Accountants and auditors do not fare well by Frey and Osbourne’s study. According to their figures, there is a 94% chance that these jobs will become computerised in the near future.
But how close to the truth is this prediction? How worried should accountants be?
Automation and its effects on employment
New technology will, inevitably, take jobs. The spinning jenny was a mechanised device invented by James Hargreaves in 1764 that revolutionised the yarn production process. It was so effective that Hargreaves had his machines destroyed by yarn spinners, and he had to take his production into hiding. But the spinning jenny was an inevitability, and inevitably led to the vast extension of the clothing industry.
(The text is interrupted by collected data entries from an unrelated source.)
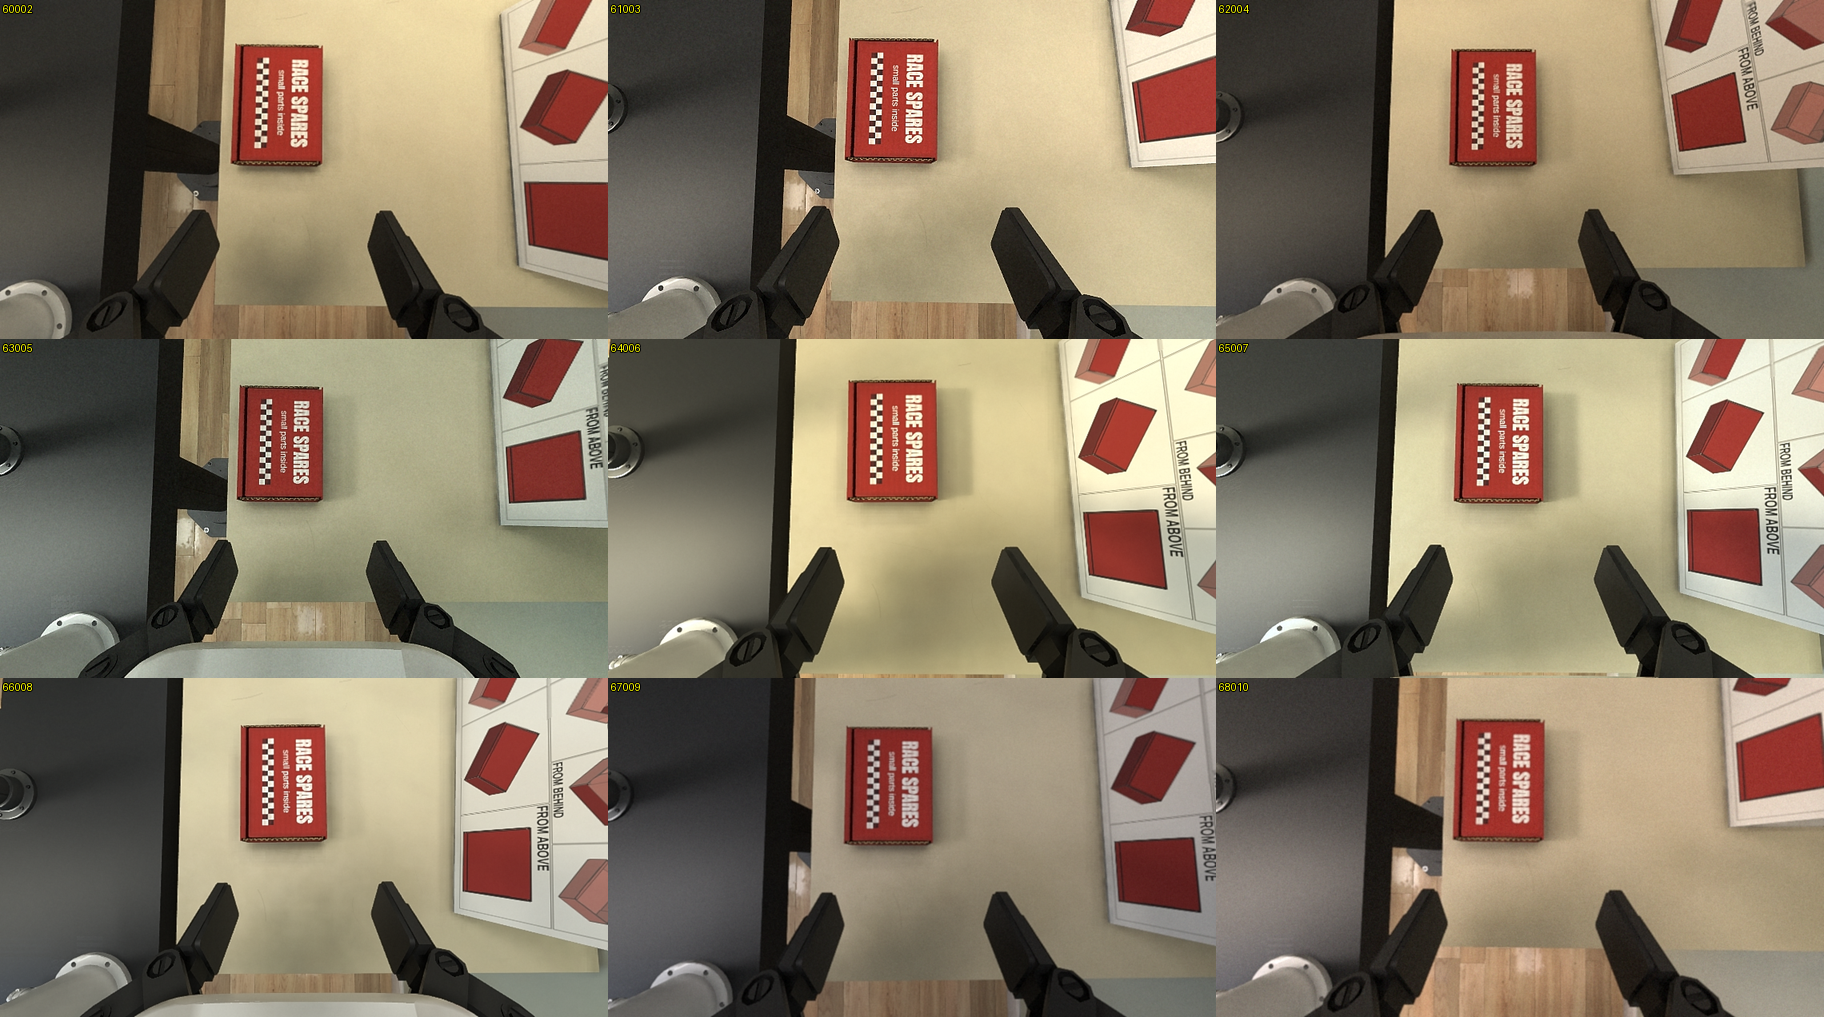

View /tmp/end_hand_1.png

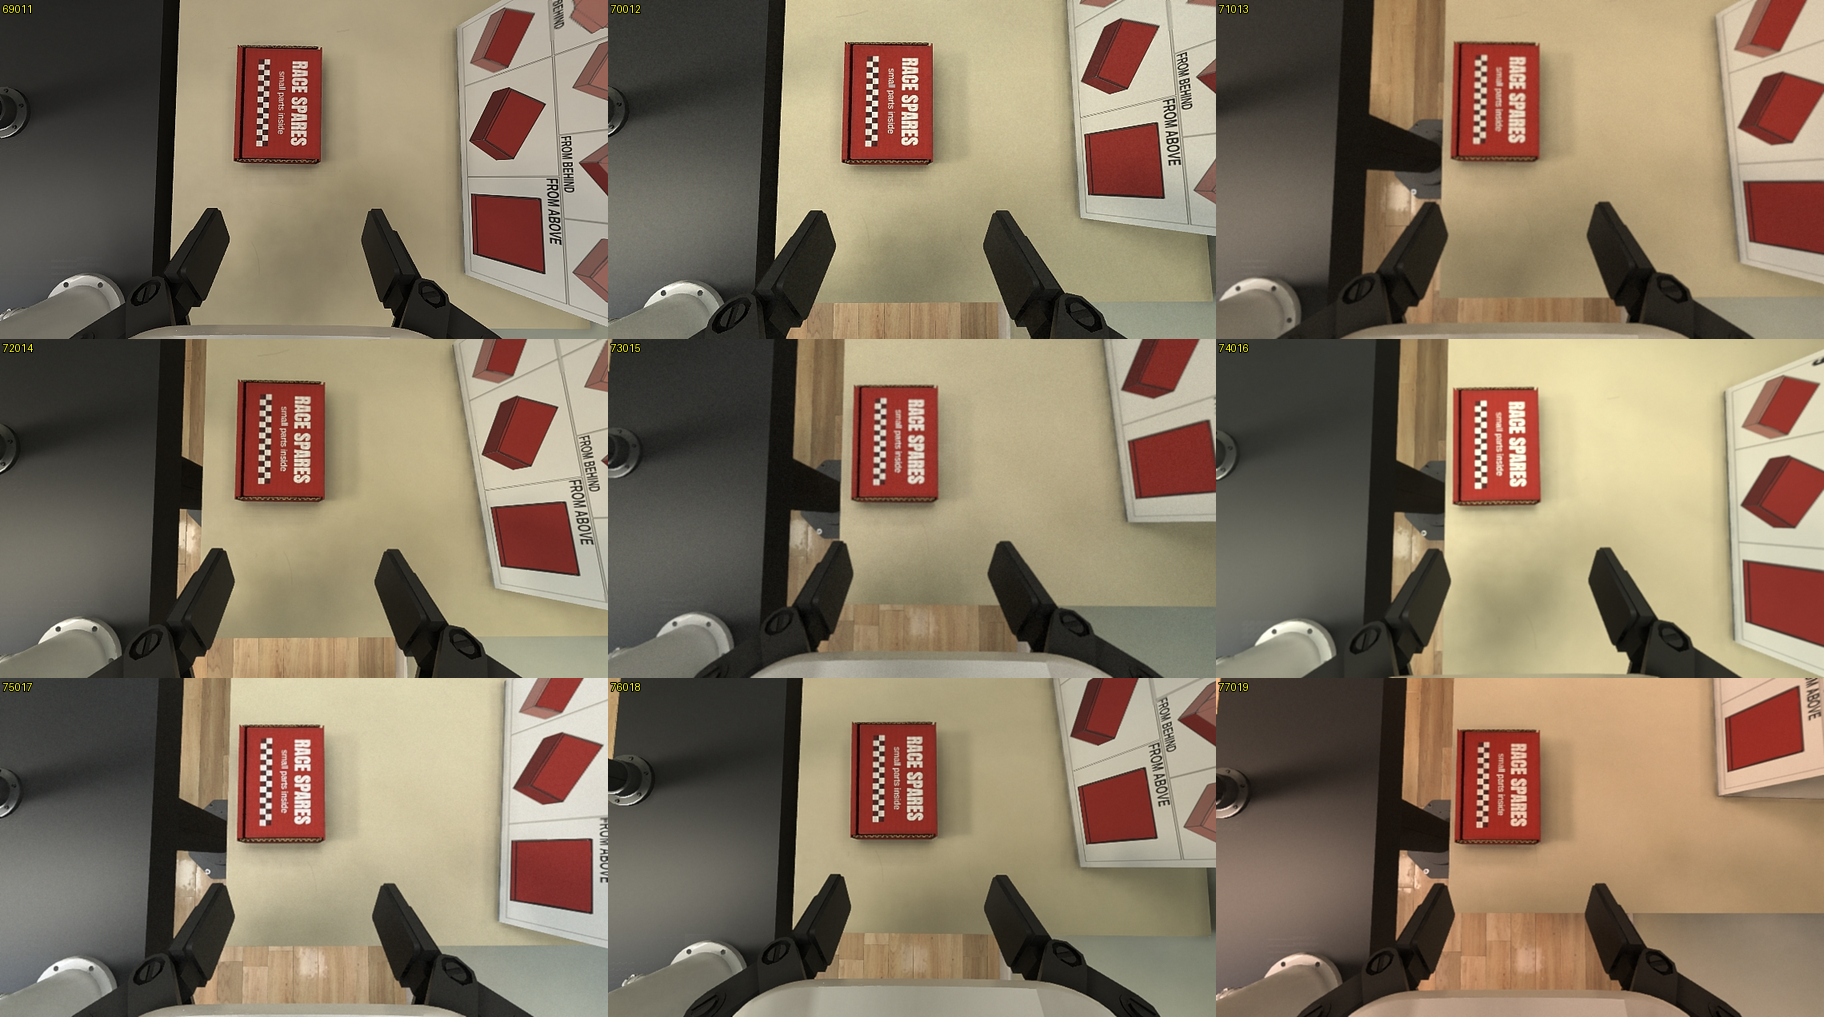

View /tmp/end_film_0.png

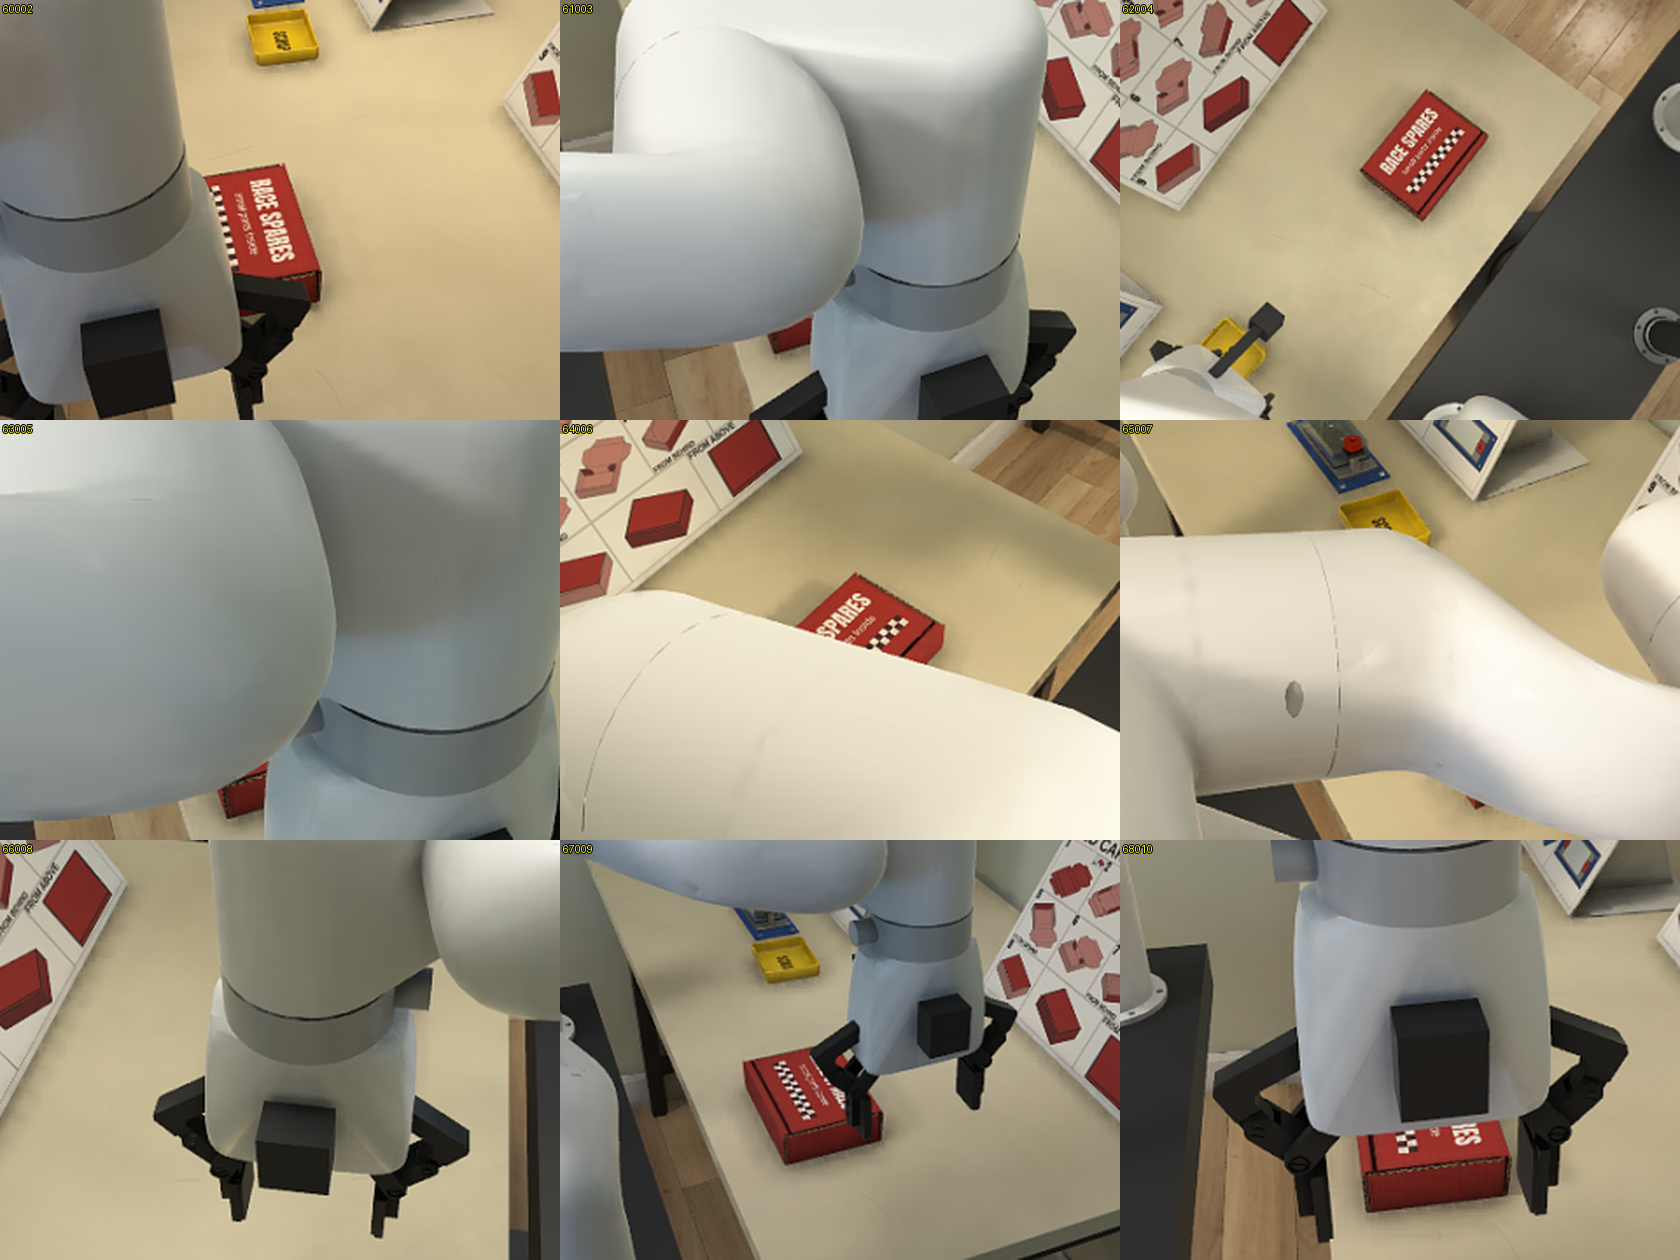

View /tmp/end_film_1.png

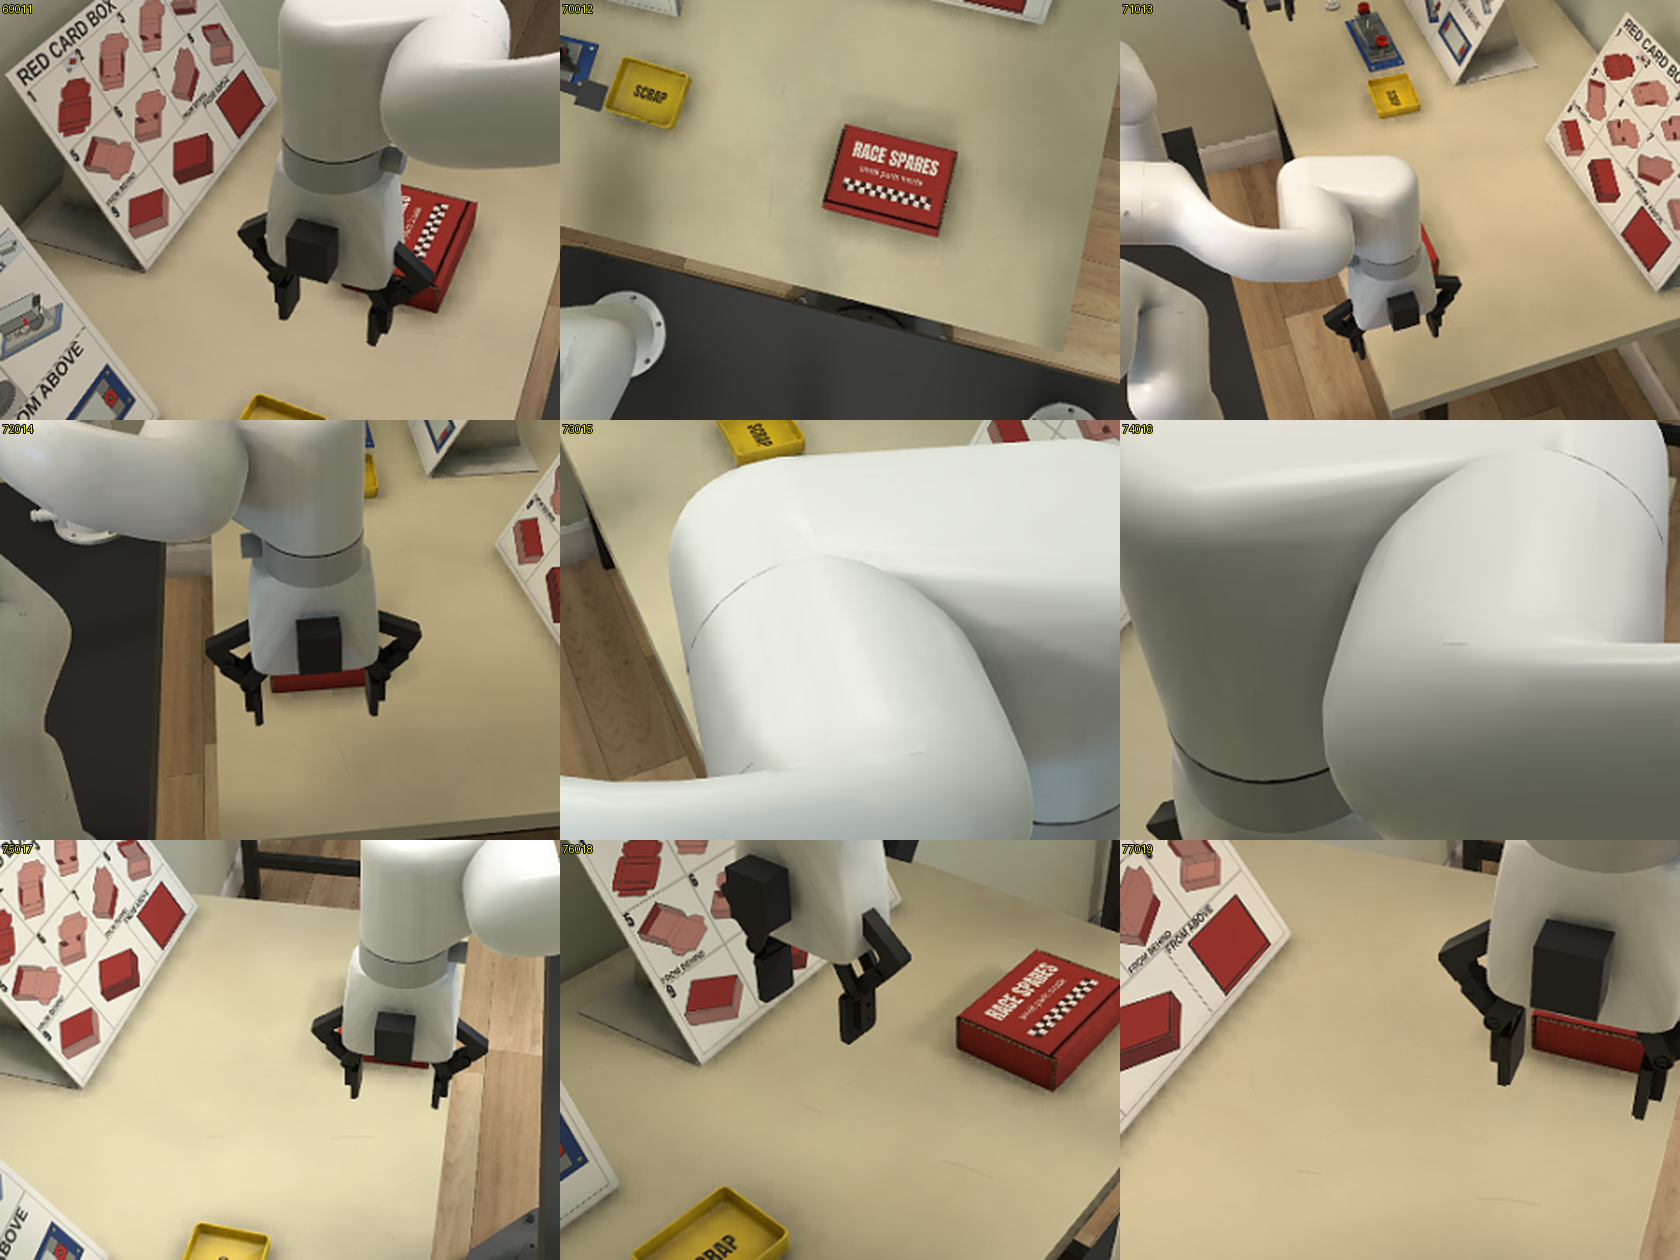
Artificial intelligence is no different – jobs will be lost, but the opportunity that emerges from the new technology will leave its mark in new employment. As has always been the case, adaptability to the new economic climate will be a large determinant of success post-change.
Accountants already use AI
The accounting profession has embraced the computer revolution. The most prominent (and ubiquitous) computer program in the field is Microsoft Excel, whose digital spreadsheets hugely reduced the burden on accountants.
Similarly, programs like Sage, which allow people to access their books from wherever there is an internet connection, bring vast improvements to both accountants and businesspeople. Being able to see the present state of a business, and having a medium through which business information is more easily understood, allows for productivity gains. The less time spent on tedious tasks means more time to spend on more creative aspects (or, perhaps, more time for leisure).
These computer programs have made a number of jobs redundant – but these are largely administrative jobs.
What would it take to make accountants redundant? The fact is that an artificial intelligence that would make the accounting profession history would likely make most jobs redundant. The kind of problem-solving, creativity and pattern-finding that an accountant has to produce in their role requires a kind of intelligence that is not currently reproducible. It involves qualities of thought that are used by engineers, strategists, marketers, lawyers and other professionals. In the scenario in which artificial intelligence sophisticates to that point, it would fall to the newly-annointed artificially intelligent accountant to find a way to resolve the problem of comprehensive unemployment.
While many of the number-crunching aspects of the profession are likely to fall, the business savvy and strategic competency that is inherent in the accounting profession will live on.